Armand Veilleux makes the point that these 'reduced' forms of lectio are not true to the traditions of the Fathers but are rather too narrow in scope. When one is praying with and through scripture, what is above all important for the Fathers of the Desert is not just to read the Bible, but to live it. The first monks, for their part, stayed with a verse as long as they had not out it into practice.
"Someone comes to Abba Pambo asking him to teach him a psalm. Pambo begins to teach him Psalm 38: but hardly has he pronounced the first verse: "I said: "I will be watchful of my ways, for fear I should sin with my tongue? ..." then the brother does not wish to hear any more. He tells Pambo, "this verse is enough for me; please God I may have the strength to learn it and put it into practice". Nineteen years later he was still trying.."

"The tradition of what is now called lectio divina, that is to say, the desire to allow oneself to be challenged and transformed by the fire of the Word of God, would not be understood without its dependency, beyond primitive monasticism, from the tradition of Christian asceticism of the first three centuries, and even from its roots in the tradition of Israel. From the catechesis received in local Church, the monk learned that he was created in the image of God, that that image was deformed by sin and must be reformed. For that he must let himself be transformed and reshaped to the image of Christ. By the action of the Holy Spirit and his life according to the Gospel, his resemblance to Christ is gradually restored and he is able to know God". "The goal of the Christian life as expressed by Cassian, is continual prayer which he describes as a constant awareness of the presence of God, realised through purity of heart. It is not acquired through this observance or that, nor even through reading or meditating on Scripture, but through letting oneself be transformed by Scripture".

"To allow oneself to be questioned by God, to allow oneself to be challenged, formed, throughout all the elements of the day, through work and encounters with other people, throughout the harsh ascesis of a serious intellectual work as throughout the celebration of the liturgy and the normal tensions of life. The danger is that, lectio may be viewed purely as an exercise among others. To relegate this attitude of total openness to one privileged exercise which is supposed to impregnate the rest of our days is perhaps a too facile way of running away from this demand".

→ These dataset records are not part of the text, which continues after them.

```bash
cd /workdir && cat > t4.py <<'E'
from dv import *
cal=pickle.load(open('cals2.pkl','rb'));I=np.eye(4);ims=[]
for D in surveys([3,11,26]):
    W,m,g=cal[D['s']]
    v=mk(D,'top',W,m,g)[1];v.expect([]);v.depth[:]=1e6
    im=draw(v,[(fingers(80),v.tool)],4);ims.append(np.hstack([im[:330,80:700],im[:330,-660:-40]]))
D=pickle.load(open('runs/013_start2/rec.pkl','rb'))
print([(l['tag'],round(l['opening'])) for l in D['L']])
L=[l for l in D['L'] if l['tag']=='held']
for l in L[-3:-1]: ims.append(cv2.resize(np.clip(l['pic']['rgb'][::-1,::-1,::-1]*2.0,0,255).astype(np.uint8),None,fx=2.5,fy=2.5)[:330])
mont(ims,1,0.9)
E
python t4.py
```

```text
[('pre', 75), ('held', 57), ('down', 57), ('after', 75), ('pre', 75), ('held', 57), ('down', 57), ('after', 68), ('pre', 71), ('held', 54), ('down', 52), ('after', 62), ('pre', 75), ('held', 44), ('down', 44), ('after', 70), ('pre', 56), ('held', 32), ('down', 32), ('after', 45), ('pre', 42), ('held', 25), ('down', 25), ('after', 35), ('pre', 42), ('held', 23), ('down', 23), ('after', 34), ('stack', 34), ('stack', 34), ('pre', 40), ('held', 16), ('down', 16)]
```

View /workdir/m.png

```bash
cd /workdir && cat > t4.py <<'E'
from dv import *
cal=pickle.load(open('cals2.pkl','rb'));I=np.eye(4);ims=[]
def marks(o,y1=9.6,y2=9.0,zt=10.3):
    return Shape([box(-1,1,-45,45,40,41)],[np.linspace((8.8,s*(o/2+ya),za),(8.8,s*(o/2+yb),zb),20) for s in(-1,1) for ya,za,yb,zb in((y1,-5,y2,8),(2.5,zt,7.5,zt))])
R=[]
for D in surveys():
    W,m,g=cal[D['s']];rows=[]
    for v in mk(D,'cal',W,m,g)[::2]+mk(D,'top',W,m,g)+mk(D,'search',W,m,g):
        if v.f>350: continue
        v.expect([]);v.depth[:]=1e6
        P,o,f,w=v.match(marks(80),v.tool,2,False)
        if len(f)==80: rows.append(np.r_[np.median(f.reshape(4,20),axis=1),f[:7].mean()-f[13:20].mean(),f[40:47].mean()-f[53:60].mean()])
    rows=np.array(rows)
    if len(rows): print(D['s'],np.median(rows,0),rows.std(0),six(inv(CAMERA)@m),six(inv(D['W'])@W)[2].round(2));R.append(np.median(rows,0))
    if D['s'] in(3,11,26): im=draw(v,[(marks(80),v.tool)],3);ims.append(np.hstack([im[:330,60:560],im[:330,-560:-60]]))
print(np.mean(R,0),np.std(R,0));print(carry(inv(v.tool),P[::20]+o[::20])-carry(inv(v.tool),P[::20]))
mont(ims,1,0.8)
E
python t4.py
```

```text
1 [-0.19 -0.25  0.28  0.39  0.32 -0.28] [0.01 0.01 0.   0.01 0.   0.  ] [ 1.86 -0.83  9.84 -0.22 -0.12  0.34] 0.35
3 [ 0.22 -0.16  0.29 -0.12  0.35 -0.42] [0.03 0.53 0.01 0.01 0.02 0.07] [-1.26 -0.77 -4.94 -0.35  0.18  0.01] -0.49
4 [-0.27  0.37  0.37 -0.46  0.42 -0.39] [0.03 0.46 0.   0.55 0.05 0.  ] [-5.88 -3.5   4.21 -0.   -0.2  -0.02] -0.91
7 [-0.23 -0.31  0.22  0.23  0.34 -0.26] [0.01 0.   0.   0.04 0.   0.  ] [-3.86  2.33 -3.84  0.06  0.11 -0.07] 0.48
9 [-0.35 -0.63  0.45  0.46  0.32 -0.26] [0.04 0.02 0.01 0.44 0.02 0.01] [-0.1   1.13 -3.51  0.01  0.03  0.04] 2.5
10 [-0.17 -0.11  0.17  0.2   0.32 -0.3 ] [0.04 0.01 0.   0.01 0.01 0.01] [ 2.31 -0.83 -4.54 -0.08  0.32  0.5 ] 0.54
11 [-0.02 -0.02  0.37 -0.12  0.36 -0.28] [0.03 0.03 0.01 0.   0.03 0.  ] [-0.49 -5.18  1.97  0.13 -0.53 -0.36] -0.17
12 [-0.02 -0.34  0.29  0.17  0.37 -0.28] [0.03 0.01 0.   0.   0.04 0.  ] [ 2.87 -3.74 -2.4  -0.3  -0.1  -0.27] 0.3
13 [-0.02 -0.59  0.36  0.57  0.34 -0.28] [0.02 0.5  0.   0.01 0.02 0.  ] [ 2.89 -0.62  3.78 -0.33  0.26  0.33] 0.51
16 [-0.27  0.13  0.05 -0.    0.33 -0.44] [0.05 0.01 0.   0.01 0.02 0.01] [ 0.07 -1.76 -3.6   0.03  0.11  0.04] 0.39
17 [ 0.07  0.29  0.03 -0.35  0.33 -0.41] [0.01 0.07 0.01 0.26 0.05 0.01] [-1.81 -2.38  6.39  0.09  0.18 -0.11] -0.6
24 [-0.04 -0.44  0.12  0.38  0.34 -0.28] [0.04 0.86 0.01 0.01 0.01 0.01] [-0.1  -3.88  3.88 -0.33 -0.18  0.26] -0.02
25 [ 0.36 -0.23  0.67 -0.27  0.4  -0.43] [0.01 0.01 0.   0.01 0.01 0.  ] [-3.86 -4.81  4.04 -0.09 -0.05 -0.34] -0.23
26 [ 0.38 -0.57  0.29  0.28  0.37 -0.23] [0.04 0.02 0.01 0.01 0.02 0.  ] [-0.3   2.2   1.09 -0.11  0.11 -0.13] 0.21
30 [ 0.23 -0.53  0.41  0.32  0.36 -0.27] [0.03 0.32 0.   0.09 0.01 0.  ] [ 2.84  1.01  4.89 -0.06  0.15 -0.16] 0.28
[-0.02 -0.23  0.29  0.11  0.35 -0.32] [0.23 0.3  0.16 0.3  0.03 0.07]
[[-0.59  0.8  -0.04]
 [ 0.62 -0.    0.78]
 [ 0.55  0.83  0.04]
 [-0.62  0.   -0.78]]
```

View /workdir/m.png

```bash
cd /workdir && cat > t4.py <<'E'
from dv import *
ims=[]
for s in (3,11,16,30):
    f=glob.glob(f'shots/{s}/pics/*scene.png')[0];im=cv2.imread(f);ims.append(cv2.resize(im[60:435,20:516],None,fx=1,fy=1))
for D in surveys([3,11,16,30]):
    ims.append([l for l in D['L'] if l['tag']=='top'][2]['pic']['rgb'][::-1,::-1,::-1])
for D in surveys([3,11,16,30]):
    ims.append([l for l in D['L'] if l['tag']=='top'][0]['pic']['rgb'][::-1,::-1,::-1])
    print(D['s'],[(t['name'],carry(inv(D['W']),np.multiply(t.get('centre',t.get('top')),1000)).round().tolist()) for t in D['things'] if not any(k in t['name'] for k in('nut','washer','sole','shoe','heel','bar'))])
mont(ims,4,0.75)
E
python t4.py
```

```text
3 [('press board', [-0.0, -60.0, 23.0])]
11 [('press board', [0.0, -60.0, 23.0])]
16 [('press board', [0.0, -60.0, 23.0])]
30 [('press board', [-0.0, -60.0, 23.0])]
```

However one approaches the practice of lectio divina one must always bear in mind St Benedict's advice in dealing with approaches to the Lord in prayer.
"If we do not venture to approach men who are in power, except with humility and reverence, when we wish to ask a favour, how much must we beseech the Lord God of all things with all humility and purity of devotion? And let us be assured that it is not in many words, but in the purity of heart and tears of compunction that we are heard".
The drama of prayer is fully revealed to us in the Word who became flesh and dwells among us. In the light of the life, death and resurrection of Jesus and the sending of his promised Spirit, prayer has been radically recast. No longer do we have to see prayer as petitioning a transcendent power to intervene on our behalf or to manipulate the supernatural to achieve our natural desires. In the experience of the indwelling spirit prayer is no longer restricted to communication. It has achieved the state of communion. This communion is a response to the fact that God is always seeking us, is always waiting for us to return, who seeing us at a distance has compassion on us and "runs and embraces us".